Read this: The Junket by Mike Albo

I highly recommend the new Kindle Singles essay "The Junket" by Mike Albo!



Mike Albo would have every reason to be bitter - he agreed to go on a junket that is only very thinly veiled in this piece, that was covered extensively in NYC media sites, which resulted in his losing his column in the paper he refers to here as The New York Paper. Instead, he uses this essay as an opportunity to look back at his life as a writer in New York and the things he's had to do to make a living. What makes this such compelling reading is that Albo uses the humor he brought to The Underminer but he is as much the target of his sharp wit as anyone else, although his other targets certainly come under much-deserved scrutiny.

This particular junket's destination wasn't revealed until they reached their destination. Albo writes, "I wasn't so psyched to go to Jamaica, where gay people are maimed and killed and the prime minister made a special point to declare that LGTB rights would never be recognized, but on the plane the organizers got us all psyched. 'Can you believe it? I can't hear you! Jamiaca! Woooo!'"

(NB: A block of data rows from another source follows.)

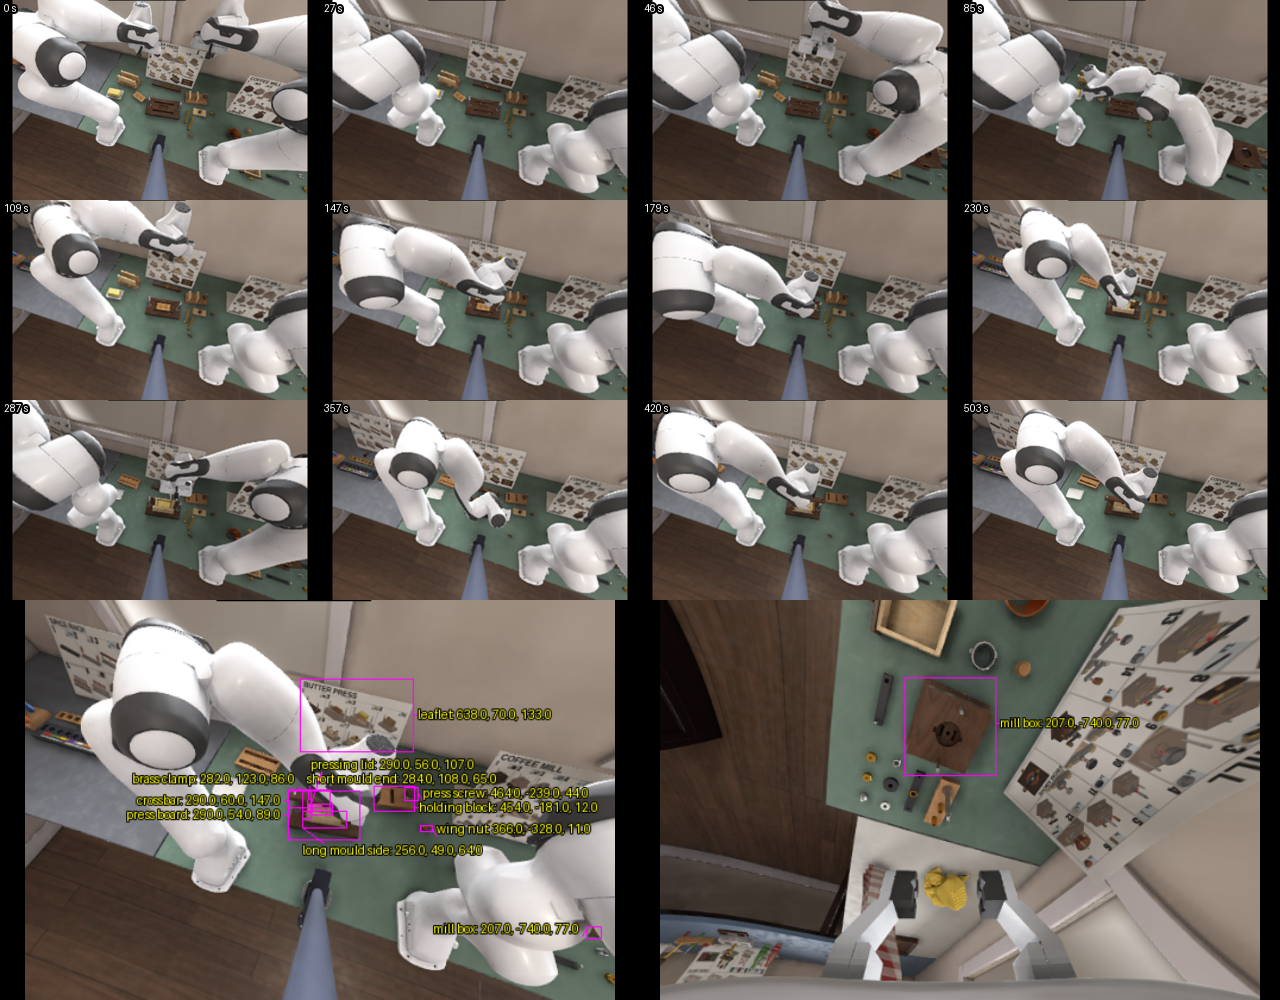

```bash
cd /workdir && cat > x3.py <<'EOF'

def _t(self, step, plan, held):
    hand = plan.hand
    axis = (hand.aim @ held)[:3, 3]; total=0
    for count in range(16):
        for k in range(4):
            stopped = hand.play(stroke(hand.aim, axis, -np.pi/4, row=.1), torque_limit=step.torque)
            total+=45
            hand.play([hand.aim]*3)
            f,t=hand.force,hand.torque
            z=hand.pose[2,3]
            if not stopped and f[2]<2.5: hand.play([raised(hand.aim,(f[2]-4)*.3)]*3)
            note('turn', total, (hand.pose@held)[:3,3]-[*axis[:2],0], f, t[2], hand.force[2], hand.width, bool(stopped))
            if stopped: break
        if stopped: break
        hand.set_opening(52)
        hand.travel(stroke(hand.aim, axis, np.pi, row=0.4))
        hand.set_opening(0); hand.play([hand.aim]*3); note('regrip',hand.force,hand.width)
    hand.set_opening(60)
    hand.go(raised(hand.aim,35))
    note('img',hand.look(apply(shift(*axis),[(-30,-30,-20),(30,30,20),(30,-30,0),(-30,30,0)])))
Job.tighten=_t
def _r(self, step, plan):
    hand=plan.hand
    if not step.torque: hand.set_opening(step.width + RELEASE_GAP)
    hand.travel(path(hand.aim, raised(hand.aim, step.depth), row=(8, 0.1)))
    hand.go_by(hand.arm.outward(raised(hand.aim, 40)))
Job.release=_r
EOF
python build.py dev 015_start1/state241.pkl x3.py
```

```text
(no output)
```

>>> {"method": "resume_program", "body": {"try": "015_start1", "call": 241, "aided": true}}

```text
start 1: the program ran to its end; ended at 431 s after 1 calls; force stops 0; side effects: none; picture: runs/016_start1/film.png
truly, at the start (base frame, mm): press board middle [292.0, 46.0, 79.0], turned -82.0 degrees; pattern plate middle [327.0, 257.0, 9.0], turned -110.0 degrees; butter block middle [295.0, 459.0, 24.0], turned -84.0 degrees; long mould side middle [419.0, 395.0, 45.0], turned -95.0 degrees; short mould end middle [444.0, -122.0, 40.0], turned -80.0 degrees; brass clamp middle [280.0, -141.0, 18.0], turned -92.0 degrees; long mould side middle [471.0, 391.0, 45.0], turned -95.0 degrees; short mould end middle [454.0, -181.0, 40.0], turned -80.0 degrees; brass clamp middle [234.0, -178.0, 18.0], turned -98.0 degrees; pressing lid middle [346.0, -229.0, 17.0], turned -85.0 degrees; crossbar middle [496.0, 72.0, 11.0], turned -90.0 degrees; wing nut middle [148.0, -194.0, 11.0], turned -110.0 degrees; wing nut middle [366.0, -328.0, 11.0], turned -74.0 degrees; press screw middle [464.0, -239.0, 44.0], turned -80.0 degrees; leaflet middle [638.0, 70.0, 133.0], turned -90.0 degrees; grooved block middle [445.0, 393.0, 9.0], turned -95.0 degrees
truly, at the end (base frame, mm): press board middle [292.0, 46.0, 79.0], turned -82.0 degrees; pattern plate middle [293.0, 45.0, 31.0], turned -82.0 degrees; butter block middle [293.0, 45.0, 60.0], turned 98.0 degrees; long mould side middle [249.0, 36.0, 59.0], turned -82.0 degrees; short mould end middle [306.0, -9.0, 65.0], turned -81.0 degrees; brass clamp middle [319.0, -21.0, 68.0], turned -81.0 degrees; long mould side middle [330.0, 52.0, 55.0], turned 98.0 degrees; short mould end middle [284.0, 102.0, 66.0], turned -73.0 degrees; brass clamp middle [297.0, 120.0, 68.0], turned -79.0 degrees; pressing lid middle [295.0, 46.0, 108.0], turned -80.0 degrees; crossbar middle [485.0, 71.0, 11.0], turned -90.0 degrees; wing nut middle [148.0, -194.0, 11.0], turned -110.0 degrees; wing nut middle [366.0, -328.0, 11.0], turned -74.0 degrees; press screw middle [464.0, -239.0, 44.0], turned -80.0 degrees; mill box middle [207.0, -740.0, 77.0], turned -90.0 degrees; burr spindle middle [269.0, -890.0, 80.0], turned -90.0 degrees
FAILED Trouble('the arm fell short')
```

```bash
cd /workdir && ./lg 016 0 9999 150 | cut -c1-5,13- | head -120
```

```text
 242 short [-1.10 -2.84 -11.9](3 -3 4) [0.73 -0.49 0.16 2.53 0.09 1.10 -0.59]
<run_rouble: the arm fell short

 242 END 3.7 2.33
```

He weaves in the story of the junket with his various jobs in Manhattan media, from working at "the Death Star for magazines but gayer" and learning not only how to cover high fashion, but how to covet it. Ultimately, this is a story that would make perfect reading for anyone considering writing as a profession, because Albo shows that even at the highest levels, at the pinnacle--and his description of not only what he did at The New York Paper but how it felt, as well as his continuing reverence, though not unreserved, for it, is one of the high points of this piece--it is still a struggle to survive.

Albo juxtaposes all the swag his colleagues received at various other magazines as well as his efforts to make the right decision about the junket with the outcome, in which The Paper first absolved him of wrongdoing, then changed its mind once it came under more minute scrutiny. But whether or not you agree with their decision, this piece has plenty of other merits, because Albo is not using it to settle a score or argue that he was in the right. In fact, he never points fingers, or this would read much differently and more as a way to settle a score than to explore why it is that he writes.

He concludes with a question about New York City that I think almost anyone who's lived here has been forced to ask themselves: is it worth it? "I have forgone something lasting to continue my long-term relationship with the most exciting but unreliable boyfriend of all--New York City. Maybe it's time to break up with it, to emancipate myself from the teasing, taunting, sexy metropolis that has kept me within its grip my entire adult life. But how do I break up with a city? How long am I supposed to believe I can 'make it' here? Or does none of it matter because it's all about advertising?" Once again, my biggest takeaway was how much Albo wants to write, and will go to whatever lengths he can to do it, not for the money per se, but for the expression. What you think that expression is worth is what's explored here, but I can safely say this essay is worth the $1.99.

And when you're done with it, I highly recommend my favorite piece of his: a tribute to a Katell Keinig concert that will wipe the idea of swag or writing about cravats right out of your mind, because it's so beautiful (in Sean Manning's anthology The Show I'll Never Forget).